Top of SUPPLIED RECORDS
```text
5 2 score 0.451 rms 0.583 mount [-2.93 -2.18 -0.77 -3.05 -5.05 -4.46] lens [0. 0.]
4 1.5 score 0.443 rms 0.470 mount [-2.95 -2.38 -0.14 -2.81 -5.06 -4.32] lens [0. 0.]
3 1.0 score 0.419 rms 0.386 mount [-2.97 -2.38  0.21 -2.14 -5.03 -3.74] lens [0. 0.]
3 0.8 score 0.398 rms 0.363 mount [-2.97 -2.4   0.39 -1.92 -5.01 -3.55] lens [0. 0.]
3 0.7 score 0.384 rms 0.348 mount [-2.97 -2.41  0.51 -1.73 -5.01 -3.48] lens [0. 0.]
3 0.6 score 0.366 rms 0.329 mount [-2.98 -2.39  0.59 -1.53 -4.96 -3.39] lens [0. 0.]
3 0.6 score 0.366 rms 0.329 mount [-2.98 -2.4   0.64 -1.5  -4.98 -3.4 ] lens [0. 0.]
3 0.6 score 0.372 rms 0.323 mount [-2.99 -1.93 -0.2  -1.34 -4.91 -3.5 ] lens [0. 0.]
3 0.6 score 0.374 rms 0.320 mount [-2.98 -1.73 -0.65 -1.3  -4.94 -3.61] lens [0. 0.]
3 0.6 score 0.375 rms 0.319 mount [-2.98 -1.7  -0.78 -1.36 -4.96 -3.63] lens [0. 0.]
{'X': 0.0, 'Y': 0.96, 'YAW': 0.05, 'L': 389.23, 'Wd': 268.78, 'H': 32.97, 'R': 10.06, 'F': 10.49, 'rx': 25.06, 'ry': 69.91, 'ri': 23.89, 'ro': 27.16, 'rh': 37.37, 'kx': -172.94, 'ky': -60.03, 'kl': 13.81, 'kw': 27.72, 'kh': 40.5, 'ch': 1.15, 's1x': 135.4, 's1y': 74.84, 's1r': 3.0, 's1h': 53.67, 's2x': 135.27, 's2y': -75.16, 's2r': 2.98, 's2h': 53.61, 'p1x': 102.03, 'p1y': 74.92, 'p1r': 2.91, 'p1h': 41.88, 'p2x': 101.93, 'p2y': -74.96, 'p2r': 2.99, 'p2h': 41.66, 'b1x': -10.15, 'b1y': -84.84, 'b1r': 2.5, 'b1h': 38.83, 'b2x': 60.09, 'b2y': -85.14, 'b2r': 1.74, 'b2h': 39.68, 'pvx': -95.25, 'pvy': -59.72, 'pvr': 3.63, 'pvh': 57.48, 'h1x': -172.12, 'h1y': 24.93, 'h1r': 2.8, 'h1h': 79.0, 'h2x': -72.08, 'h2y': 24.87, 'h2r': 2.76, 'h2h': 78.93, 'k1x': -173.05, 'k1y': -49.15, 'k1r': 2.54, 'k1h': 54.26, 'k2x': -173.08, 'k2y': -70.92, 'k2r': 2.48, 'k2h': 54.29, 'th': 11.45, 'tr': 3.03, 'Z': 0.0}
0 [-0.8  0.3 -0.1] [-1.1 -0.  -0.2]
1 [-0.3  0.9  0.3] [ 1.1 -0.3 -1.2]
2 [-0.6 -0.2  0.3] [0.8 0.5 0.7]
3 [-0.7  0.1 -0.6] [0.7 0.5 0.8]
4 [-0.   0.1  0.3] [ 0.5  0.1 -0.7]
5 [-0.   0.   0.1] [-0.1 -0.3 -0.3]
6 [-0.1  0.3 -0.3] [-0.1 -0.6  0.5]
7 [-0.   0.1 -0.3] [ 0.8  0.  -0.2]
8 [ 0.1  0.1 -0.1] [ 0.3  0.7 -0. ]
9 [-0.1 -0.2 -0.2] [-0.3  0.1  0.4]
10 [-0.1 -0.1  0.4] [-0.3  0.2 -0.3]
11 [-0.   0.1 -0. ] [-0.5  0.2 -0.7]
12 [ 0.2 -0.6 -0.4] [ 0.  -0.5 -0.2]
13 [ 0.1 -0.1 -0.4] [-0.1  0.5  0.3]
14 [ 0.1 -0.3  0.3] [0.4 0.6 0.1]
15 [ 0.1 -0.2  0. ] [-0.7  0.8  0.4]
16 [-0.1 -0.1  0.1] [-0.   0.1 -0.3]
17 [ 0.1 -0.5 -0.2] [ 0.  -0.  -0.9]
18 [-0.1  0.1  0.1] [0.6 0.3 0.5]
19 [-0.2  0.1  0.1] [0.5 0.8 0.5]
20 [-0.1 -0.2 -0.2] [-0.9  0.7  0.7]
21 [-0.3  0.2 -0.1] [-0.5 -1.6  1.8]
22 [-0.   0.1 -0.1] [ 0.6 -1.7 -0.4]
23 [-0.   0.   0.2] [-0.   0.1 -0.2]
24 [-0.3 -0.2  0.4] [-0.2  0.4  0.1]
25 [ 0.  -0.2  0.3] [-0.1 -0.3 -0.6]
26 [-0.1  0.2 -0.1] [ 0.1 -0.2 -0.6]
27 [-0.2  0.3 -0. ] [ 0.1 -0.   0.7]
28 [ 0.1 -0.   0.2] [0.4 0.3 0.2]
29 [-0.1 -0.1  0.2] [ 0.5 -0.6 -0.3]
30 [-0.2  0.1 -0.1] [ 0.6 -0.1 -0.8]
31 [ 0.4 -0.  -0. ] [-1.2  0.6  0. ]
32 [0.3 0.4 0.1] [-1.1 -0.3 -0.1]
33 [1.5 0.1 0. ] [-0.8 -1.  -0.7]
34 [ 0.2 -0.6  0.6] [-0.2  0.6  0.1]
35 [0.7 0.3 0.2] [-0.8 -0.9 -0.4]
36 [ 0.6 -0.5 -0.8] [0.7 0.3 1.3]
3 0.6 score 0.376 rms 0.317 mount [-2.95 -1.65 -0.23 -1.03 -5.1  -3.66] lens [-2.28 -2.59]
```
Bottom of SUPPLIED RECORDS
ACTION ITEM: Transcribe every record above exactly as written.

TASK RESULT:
```text
5 2 score 0.451 rms 0.583 mount [-2.93 -2.18 -0.77 -3.05 -5.05 -4.46] lens [0. 0.]
4 1.5 score 0.443 rms 0.470 mount [-2.95 -2.38 -0.14 -2.81 -5.06 -4.32] lens [0. 0.]
3 1.0 score 0.419 rms 0.386 mount [-2.97 -2.38  0.21 -2.14 -5.03 -3.74] lens [0. 0.]
3 0.8 score 0.398 rms 0.363 mount [-2.97 -2.4   0.39 -1.92 -5.01 -3.55] lens [0. 0.]
3 0.7 score 0.384 rms 0.348 mount [-2.97 -2.41  0.51 -1.73 -5.01 -3.48] lens [0. 0.]
3 0.6 score 0.366 rms 0.329 mount [-2.98 -2.39  0.59 -1.53 -4.96 -3.39] lens [0. 0.]
3 0.6 score 0.366 rms 0.329 mount [-2.98 -2.4   0.64 -1.5  -4.98 -3.4 ] lens [0. 0.]
3 0.6 score 0.372 rms 0.323 mount [-2.99 -1.93 -0.2  -1.34 -4.91 -3.5 ] lens [0. 0.]
3 0.6 score 0.374 rms 0.320 mount [-2.98 -1.73 -0.65 -1.3  -4.94 -3.61] lens [0. 0.]
3 0.6 score 0.375 rms 0.319 mount [-2.98 -1.7  -0.78 -1.36 -4.96 -3.63] lens [0. 0.]
{'X': 0.0, 'Y': 0.96, 'YAW': 0.05, 'L': 389.23, 'Wd': 268.78, 'H': 32.97, 'R': 10.06, 'F': 10.49, 'rx': 25.06, 'ry': 69.91, 'ri': 23.89, 'ro': 27.16, 'rh': 37.37, 'kx': -172.94, 'ky': -60.03, 'kl': 13.81, 'kw': 27.72, 'kh': 40.5, 'ch': 1.15, 's1x': 135.4, 's1y': 74.84, 's1r': 3.0, 's1h': 53.67, 's2x': 135.27, 's2y': -75.16, 's2r': 2.98, 's2h': 53.61, 'p1x': 102.03, 'p1y': 74.92, 'p1r': 2.91, 'p1h': 41.88, 'p2x': 101.93, 'p2y': -74.96, 'p2r': 2.99, 'p2h': 41.66, 'b1x': -10.15, 'b1y': -84.84, 'b1r': 2.5, 'b1h': 38.83, 'b2x': 60.09, 'b2y': -85.14, 'b2r': 1.74, 'b2h': 39.68, 'pvx': -95.25, 'pvy': -59.72, 'pvr': 3.63, 'pvh': 57.48, 'h1x': -172.12, 'h1y': 24.93, 'h1r': 2.8, 'h1h': 79.0, 'h2x': -72.08, 'h2y': 24.87, 'h2r': 2.76, 'h2h': 78.93, 'k1x': -173.05, 'k1y': -49.15, 'k1r': 2.54, 'k1h': 54.26, 'k2x': -173.08, 'k2y': -70.92, 'k2r': 2.48, 'k2h': 54.29, 'th': 11.45, 'tr': 3.03, 'Z': 0.0}
0 [-0.8  0.3 -0.1] [-1.1 -0.  -0.2]
1 [-0.3  0.9  0.3] [ 1.1 -0.3 -1.2]
2 [-0.6 -0.2  0.3] [0.8 0.5 0.7]
3 [-0.7  0.1 -0.6] [0.7 0.5 0.8]
4 [-0.   0.1  0.3] [ 0.5  0.1 -0.7]
5 [-0.   0.   0.1] [-0.1 -0.3 -0.3]
6 [-0.1  0.3 -0.3] [-0.1 -0.6  0.5]
7 [-0.   0.1 -0.3] [ 0.8  0.  -0.2]
8 [ 0.1  0.1 -0.1] [ 0.3  0.7 -0. ]
9 [-0.1 -0.2 -0.2] [-0.3  0.1  0.4]
10 [-0.1 -0.1  0.4] [-0.3  0.2 -0.3]
11 [-0.   0.1 -0. ] [-0.5  0.2 -0.7]
12 [ 0.2 -0.6 -0.4] [ 0.  -0.5 -0.2]
13 [ 0.1 -0.1 -0.4] [-0.1  0.5  0.3]
14 [ 0.1 -0.3  0.3] [0.4 0.6 0.1]
15 [ 0.1 -0.2  0. ] [-0.7  0.8  0.4]
16 [-0.1 -0.1  0.1] [-0.   0.1 -0.3]
17 [ 0.1 -0.5 -0.2] [ 0.  -0.  -0.9]
18 [-0.1  0.1  0.1] [0.6 0.3 0.5]
19 [-0.2  0.1  0.1] [0.5 0.8 0.5]
20 [-0.1 -0.2 -0.2] [-0.9  0.7  0.7]
21 [-0.3  0.2 -0.1] [-0.5 -1.6  1.8]
22 [-0.   0.1 -0.1] [ 0.6 -1.7 -0.4]
23 [-0.   0.   0.2] [-0.   0.1 -0.2]
24 [-0.3 -0.2  0.4] [-0.2  0.4  0.1]
25 [ 0.  -0.2  0.3] [-0.1 -0.3 -0.6]
26 [-0.1  0.2 -0.1] [ 0.1 -0.2 -0.6]
27 [-0.2  0.3 -0. ] [ 0.1 -0.   0.7]
28 [ 0.1 -0.   0.2] [0.4 0.3 0.2]
29 [-0.1 -0.1  0.2] [ 0.5 -0.6 -0.3]
30 [-0.2  0.1 -0.1] [ 0.6 -0.1 -0.8]
31 [ 0.4 -0.  -0. ] [-1.2  0.6  0. ]
32 [0.3 0.4 0.1] [-1.1 -0.3 -0.1]
33 [1.5 0.1 0. ] [-0.8 -1.  -0.7]
34 [ 0.2 -0.6  0.6] [-0.2  0.6  0.1]
35 [0.7 0.3 0.2] [-0.8 -0.9 -0.4]
36 [ 0.6 -0.5 -0.8] [0.7 0.3 1.3]
3 0.6 score 0.376 rms 0.317 mount [-2.95 -1.65 -0.23 -1.03 -5.1  -3.66] lens [-2.28 -2.59]
```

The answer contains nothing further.